« Il est urgent que Ouagadougou retrouve une alimentation plus saine »
« Il est urgent que Ouagadougou retrouve une alimentation plus saine »
Par Armand Béouindé
« CARNET DE SANTÉ ». Plaidoyer d’Armand Béouindé, maire de la capitale burkinabé, pour que les villes africaines s’engagent dans une lutte contre la malbouffe.
Vendeur de rue à Ouagadougou en mars 2019. / OLYMPIA DE MAISMONT / AFP
Tribune. A l’aube, dans les rues de Ouagadougou, les femmes transportent le benga. Ce plat de niébé avec du riz ou du couscous de maïs s’achète un peu partout dans les échoppes de bord de route. Mais, alors qu’elle devrait embaumer, la préparation a plutôt une odeur âcre car des produits chimiques sont utilisés pour accélérer la cuisson et l’huile de friture est trop souvent réutilisée. Alors, pour masquer tout cela, les vendeurs de rue ajoutent une généreuse quantité de sel et parfois même des petits poissons, frits eux aussi dans la vieille huile de palme ou d’arachide.
Alors que notre ville se développe à grande vitesse, le niveau de vie y reste bas. Les gens travaillent de longues heures, se nourrissant presque exclusivement de ce benga de moins en moins bon pour la santé. Le riz et les haricots devraient fournir de bonnes protéines et des calories en quantité, mais ce n’est pas le cas lorsqu’ils sont saturés de sel et d’huile rance, cuisinés sur des réchauds alimentés au charbon et servis dans des sacs plastiques qui sont non seulement mal nettoyés, mais gardent la poussière et la suie déposées sur le benga pendant la cuisson.
Calories « vides »
Mon pays, le Burkina Faso, n’est pas un pays riche. La population de Ouagadougou est tellement occupée à travailler pour survivre que les trois quarts d’entre eux n’ont pas le temps de se préparer des repas nourrissants, et leur santé en pâtit.
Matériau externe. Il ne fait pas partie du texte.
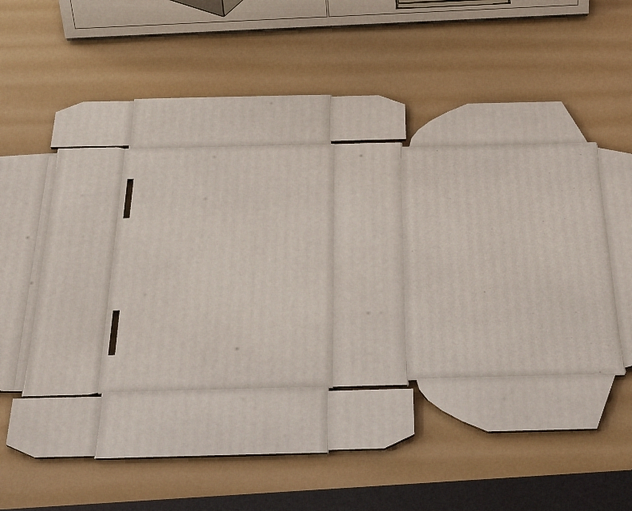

A cause de ce manque de nourriture saine, la population commence même à souffrir de maladies des nations riches. En 2016, le centre hospitalier de Yalgado-Ouedraogo, qui est notre centre médical le plus ancien, a rapporté que plus de 60 % des hospitalisations au service de neurologie étaient dues à des AVC et que 11,5 % des cas avaient été mortels. Au CHU de Tingandogo, les patients victimes d’AVC occupent d’ailleurs plus des trois quarts des lits du service de neurologie.
Le benga incarne cette trop grande teneur en sel et en mauvaises graisses de notre alimentation. Mais il y a aussi le sucre, autre source de grande préoccupation, car couramment ajouté aux plats traditionnels. Sans parler des fast-foods, si populaires, qui se multiplient dans les rues de Ouagadougou, imitant les chaînes américaines et européennes. Or la nourriture qu’ils servent ne contient que des calories « vides » et très peu de nutriments.
La première étape de notre combat consiste donc à appliquer des règles nutritionnelles et des règles d’hygiène à l’échelle de la ville, et à garantir que tous les principaux établissements qui servent de la nourriture – pas seulement les restaurants, mais les écoles, les hôpitaux, et même les vendeurs de rue – changent leurs manières de cuisiner et d’assaisonner les plats. Le benga sera certes meilleur, mais il est nécessaire que tous les produits alimentaires vendus respectent ces normes.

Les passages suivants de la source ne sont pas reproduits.